# taz.de -- Tagebuch aus Lützerath (6): Es gibt Wichtigeres als Schlaf
> Zwischen Plenum, Küfa und Lagerfeuer am Abend. Für manche der
> Aktivist:innen ist das hier „Urlaub vom Kapitalismus“
IMG Bild: Ein Umweltaktivist sitzt in der Nähe eines Bergwerks
„Da hinten geht’s ab.“ So klingt die morgendliche Begrüßung, die hier nicht
ungewöhnlich ist und uns doch aus dem Schlaf schreckt. Aktivist:innen
stehen vor einer Reihe Security-Mitarbeiter:innen. Was genau da immer
passiert, ist oft gar nicht so leicht zu sagen. Aber das meiste lässt sich
auf einen allgemeingültigen Grund zurückführen.

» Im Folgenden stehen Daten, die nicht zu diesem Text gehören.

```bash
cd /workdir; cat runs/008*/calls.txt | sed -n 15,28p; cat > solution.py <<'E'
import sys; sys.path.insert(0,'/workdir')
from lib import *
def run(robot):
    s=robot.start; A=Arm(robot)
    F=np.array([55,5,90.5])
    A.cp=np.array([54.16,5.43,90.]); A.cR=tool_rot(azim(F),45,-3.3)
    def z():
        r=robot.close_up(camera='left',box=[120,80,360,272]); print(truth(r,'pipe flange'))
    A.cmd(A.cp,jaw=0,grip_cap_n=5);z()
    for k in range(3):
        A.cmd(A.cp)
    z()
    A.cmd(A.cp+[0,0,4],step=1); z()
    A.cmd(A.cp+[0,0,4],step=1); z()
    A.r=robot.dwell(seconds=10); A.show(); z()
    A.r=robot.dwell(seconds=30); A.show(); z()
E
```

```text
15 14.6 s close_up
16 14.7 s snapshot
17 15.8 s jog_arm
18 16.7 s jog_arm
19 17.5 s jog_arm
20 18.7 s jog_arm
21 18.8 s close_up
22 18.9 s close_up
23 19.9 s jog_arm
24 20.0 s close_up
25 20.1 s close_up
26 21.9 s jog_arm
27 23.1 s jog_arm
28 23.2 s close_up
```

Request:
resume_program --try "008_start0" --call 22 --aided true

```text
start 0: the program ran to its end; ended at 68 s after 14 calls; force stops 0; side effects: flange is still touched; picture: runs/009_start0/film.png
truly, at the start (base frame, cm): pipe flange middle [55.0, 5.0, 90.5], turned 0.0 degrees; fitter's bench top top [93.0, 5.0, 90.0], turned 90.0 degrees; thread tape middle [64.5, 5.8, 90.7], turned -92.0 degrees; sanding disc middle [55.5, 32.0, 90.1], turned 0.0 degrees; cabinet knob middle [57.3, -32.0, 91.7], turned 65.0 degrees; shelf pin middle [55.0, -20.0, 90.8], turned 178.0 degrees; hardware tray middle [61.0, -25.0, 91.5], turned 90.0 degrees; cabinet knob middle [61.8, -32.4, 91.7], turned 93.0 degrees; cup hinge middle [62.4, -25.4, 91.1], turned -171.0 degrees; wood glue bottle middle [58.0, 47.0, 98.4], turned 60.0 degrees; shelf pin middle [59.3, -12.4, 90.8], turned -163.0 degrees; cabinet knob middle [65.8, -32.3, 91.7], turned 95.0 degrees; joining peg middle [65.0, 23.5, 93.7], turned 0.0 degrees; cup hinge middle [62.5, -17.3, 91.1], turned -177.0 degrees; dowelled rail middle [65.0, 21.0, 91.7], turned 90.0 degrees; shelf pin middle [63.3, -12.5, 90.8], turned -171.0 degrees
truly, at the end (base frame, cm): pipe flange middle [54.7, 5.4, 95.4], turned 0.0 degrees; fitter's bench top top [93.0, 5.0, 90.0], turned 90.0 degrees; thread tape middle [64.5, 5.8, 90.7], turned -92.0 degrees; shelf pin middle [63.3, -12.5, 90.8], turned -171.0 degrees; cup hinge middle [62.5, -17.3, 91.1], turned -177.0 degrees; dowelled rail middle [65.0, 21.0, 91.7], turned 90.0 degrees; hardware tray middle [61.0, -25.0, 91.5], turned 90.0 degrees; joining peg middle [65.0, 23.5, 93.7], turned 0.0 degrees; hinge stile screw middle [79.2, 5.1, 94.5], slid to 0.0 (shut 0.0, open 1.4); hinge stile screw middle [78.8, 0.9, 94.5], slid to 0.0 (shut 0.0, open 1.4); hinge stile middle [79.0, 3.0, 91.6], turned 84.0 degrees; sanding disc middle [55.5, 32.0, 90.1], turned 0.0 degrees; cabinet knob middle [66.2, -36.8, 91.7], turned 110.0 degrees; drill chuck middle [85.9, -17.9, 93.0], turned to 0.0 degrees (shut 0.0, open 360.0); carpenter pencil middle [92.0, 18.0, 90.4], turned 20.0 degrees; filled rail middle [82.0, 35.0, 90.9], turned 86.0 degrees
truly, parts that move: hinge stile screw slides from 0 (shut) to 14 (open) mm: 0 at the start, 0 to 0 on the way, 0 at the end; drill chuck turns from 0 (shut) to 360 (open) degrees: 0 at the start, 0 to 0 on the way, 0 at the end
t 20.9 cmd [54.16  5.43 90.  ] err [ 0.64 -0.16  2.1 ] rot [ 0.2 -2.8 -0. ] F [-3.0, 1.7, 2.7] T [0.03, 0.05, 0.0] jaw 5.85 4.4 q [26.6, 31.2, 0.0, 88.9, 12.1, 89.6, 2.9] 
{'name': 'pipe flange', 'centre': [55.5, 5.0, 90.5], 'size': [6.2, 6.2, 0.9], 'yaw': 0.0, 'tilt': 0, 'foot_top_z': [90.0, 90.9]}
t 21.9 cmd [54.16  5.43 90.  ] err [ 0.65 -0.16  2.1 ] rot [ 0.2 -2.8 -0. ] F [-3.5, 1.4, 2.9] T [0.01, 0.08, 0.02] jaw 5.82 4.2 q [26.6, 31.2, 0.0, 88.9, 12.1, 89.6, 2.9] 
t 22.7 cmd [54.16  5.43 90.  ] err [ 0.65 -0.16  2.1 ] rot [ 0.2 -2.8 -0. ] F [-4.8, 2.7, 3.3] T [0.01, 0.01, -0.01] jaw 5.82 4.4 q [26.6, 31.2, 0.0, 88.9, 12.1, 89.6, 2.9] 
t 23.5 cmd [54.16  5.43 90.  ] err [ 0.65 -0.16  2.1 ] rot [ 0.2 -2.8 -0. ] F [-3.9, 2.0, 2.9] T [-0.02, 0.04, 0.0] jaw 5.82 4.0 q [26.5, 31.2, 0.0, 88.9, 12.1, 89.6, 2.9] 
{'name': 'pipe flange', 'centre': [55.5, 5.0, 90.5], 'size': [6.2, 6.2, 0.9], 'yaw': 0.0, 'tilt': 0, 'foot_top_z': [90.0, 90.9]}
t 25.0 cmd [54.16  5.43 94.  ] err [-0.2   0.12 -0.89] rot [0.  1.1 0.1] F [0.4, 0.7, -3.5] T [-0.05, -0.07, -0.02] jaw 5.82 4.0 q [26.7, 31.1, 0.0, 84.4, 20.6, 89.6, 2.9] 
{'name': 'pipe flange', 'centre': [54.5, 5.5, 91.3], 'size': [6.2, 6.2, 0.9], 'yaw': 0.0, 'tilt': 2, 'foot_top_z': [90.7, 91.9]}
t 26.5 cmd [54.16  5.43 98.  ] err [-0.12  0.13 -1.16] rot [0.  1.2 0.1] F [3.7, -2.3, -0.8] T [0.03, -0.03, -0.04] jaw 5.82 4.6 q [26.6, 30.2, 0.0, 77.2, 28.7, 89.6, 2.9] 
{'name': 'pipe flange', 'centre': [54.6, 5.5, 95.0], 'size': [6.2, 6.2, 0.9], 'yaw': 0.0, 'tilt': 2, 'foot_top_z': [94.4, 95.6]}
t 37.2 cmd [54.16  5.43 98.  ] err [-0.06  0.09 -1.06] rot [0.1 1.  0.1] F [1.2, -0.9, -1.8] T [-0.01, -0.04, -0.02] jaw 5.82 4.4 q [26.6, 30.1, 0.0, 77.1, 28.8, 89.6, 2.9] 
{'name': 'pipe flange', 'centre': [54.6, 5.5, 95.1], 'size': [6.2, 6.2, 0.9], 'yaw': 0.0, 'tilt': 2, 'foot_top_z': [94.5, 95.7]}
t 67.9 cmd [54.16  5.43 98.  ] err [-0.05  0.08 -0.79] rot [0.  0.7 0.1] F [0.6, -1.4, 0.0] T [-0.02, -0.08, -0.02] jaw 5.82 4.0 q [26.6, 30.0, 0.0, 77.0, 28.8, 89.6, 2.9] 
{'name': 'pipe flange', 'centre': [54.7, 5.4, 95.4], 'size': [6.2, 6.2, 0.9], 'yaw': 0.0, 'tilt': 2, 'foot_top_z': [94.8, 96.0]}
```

RWE und die Polizei wollen
weiter vor, die Aktivist:innen wollen das nicht. Wir können bei so was
nicht gut aus der Ferne zuschauen. Egal, wie fest wir gerade noch
geschlafen haben. Tage, an denen man auch mal länger schlafen kann, gibt es
hier nicht. Tagesstunden, um den in der Nacht versäumten Schlaf
nachzuholen, auch nicht so recht. Es gibt eben immer Wichtigeres.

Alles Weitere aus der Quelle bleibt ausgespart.